Greek General Election

On Sunday 21st May 2023, Greeks went to vote to elect their next government that would lead them for the next 4 years.  Around 9.8 million voters were registered to elect the next Greek parliament.  With most results in, the ruling New Democracy party was on course for a resounding lead of nearly 21%.  The ND conservative party, led by present Prime Minister Kyriakis Mitsotakis (pictured left) won a landslide election victory but without enough parliamentary seats to form a single-party government.  Specifically, ND garnered 40.79%, winning 146 seats in the 300-seat Parliament, ahead of the allied left-wing party SYRIZA with 20.07% (71 seats) and the socialist PASOK party with 11.46% (41 seats) communist KKE with 7.23% (26 seats) and the nationalist Greek Solution party on 4.45% (16 seats).  

This election win was with the biggest margin over the main opposition since the first post-dictatorship elections held in 1974.  Prime Minister Mitsotakis said that "the victory exceeded all expectations, the message is for New Democracy to be a single-party government".  Sunday's one-off proportional representation system means that ND only gains 146 seats, five short of a governing majority.  New elections, expected on Sunday 25th June, will revert to the previous system that grants the winning party a bonus of 50 seats.  That would ensure Mitsotakis a comfortable majority for a second term in power. 

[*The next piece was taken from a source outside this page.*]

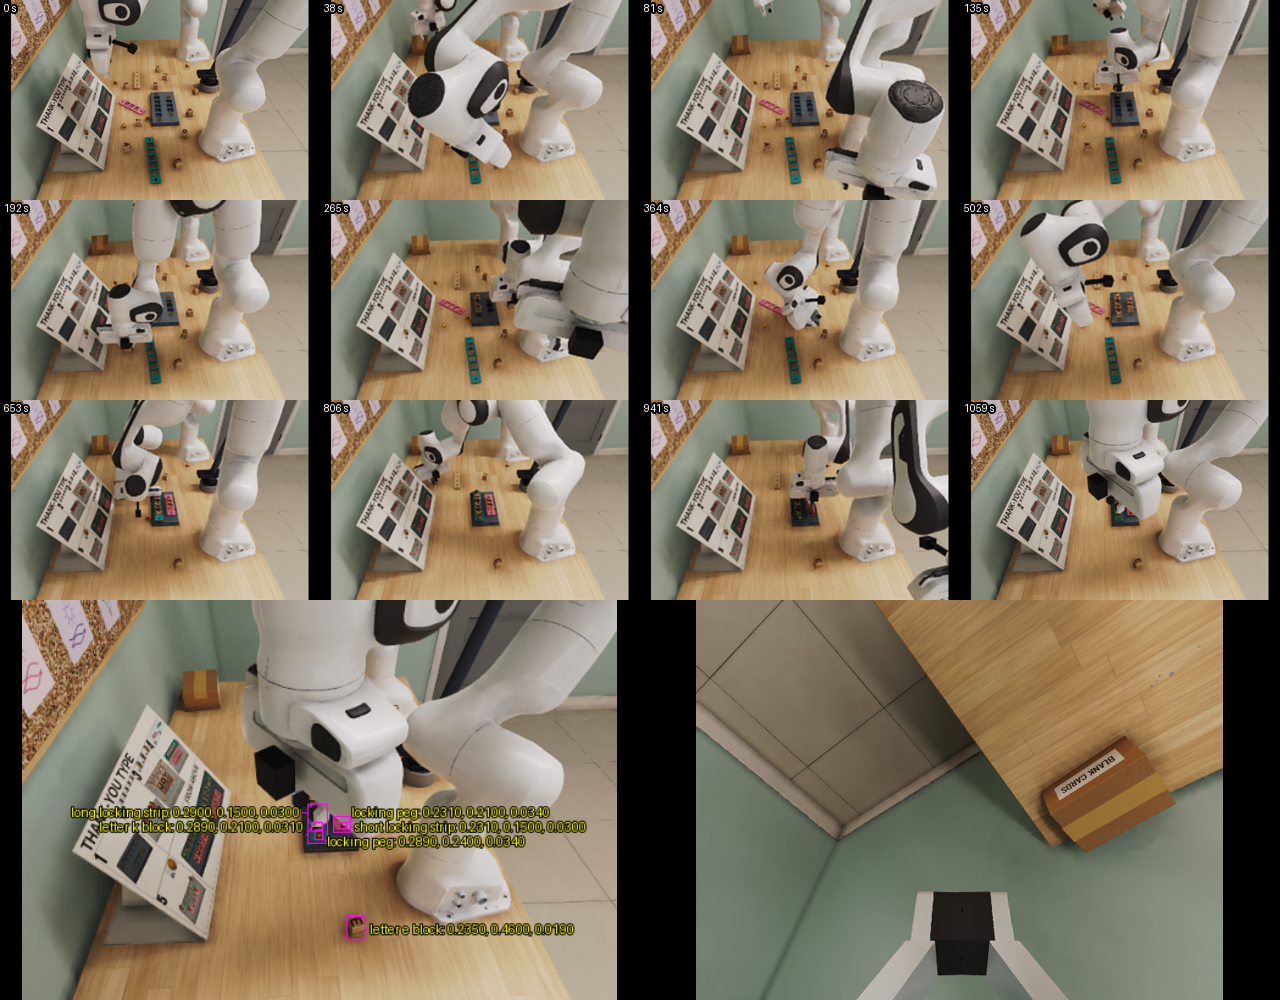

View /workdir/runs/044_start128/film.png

On Monday, Greek President Katerina Sakellaropoulou is due to hand Mitsotakis the mandate to try to form a coalition government, which he is expected to return.  If Mitsotakis hands back the mandate, it will then pass to SYRIZA leader Alexis Tsipras, and then to PASOK leader Nikos Androulakis, neither of whom have any realistic chance of success.

The President of Greece appointed Ioannis Sarmas, a senior judge, as caretaker prime minister until new elections take place on 25th June.  Sarmas, president of the Court of Audit, was appointed after the meeting with five major political parties' leaders in parliament, which confirmed that there was no possibility for a coalition government following Sunday's election.